Interest-bearing Loan or Trade?

For anyone seeking to avoid riba, it is necessary to clearly understand the distinction between riba and trade. The simplest way to accurately differentiate between the two is to write out a list of the rights and responsibilities involved in the transaction. If they resemble the rights and responsibilities in a lender/borrower relationship then it is a loan no matter what is said. If they resemble the rights and responsibilities of partners involved in an investment, then it is trade.

In trade one is fully committed to the subject of the trade with the risk of any potential loss and gain, while a loan is based on a predetermined return with the risk of default in repayment. Creating a planned, limited risk and incorporating it in the loan agreement does not make it a trade transaction. Rights and responsibilities come as a package which must be accepted as a whole or rejected as a whole. One cannot choose which rights and responsibilities to observe and which ones to ignore.

In a shariah lending relationship the following applies:

  • It is the lender’s right to have the money returned by an agreed upon date and time. It is acceptable for the lender to secure the loan with a lien, but only for the actual amount lent without any appreciation provisions. The lender is encouraged (but not obligated) to accept delay in payment should the borrower be in financial hardship. The amount returned must be equal to the amount lent, with NO increase, regardless of how long the loan is for. We are told that such a loan is considered a good deed which is rewarded, even more so if the lender accepts a delay in repayment. Lending money in Islam is NOT a business model and the goal behind it is to help others, not to receive financial gain. This is why it is completely meaningless to have terms such as Islamic Mortgage or Shariah Lending in the context of revenue generating business because the two are completely contradictory in term and essence.

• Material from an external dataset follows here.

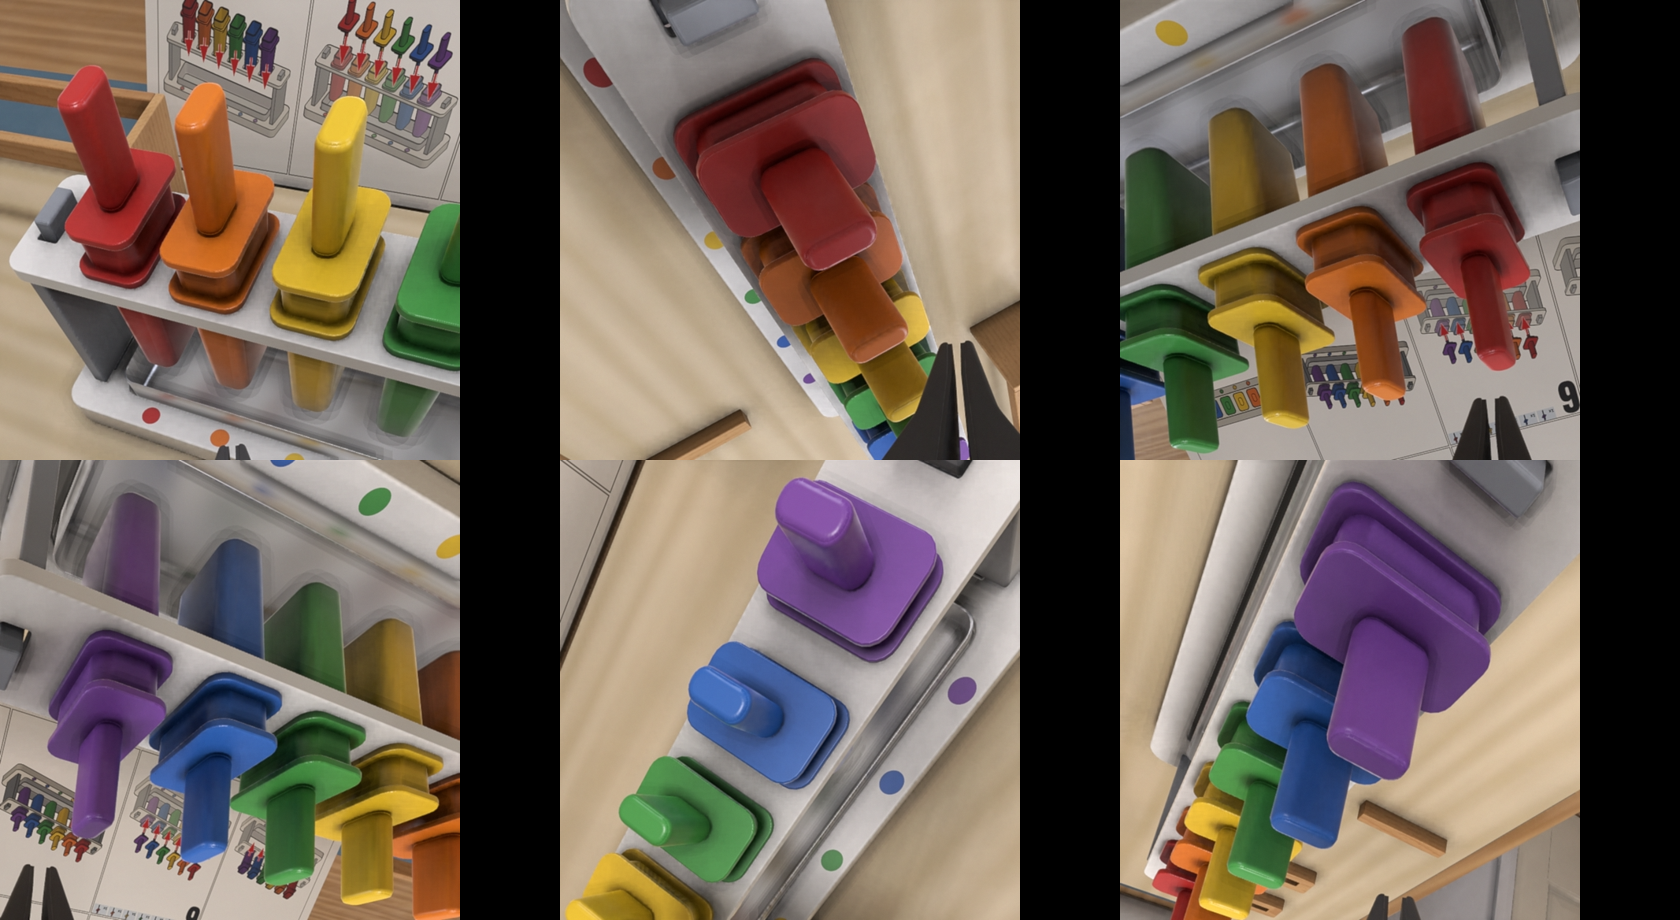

  • The borrower owes the lender money and has an obligation to ensure the safe and timely return of the loan without regard for his convenience or economic welfare unless it is very dire. He is bound until the Day of Judgment to return that money and therefore debt is generally discouraged unless it is a necessity. In fact, a borrower is spiritually bound by debt to the degree that he should take a lender’s permission to travel if there could be risk in traveling.


In a trading relationship the following applies:

  • All parties in a partnership or co-ownership have the rights and responsibilities of peers. Within a trade relationship, no partner owes money to the other or has an obligation to repay any money. Any money contributed by a partner is an investment that may increase or decrease. Profit and loss is proportionate to each partner’s investment or the share of trade agreed upon at the outset of the partnership. While the share is usually proportionate to the money invested, other factors can play a role such as the work of each partner (sweat equity). Once the partnership is formed and the share of each partner is set, all responsibility, gain, or loss is shared accordingly. This is the basis of musharaka (partnership) in shariah.

  • An investor who buys a property then resells it at a profit can do so within the bounds of a normal transaction. The seller (investor) may collect the sale price in installments but has nothing to do with the financial “time value of money” and the seller must own the property before any sale can occur. This is the basis of murabaha (profit) in shariah. Read more about what constitutes murabaha.

  • A third party may act as an intermediary or broker (such as a real estate agent), taking no risk yet taking a commission at the time of sale for services that facilitate the transaction. Such a commission is set and cannot be for money lent or credit extended, or related to the length of time it takes for the payment to be fully collected. In this case, the broker cannot be a co-owner, a seller or a financier.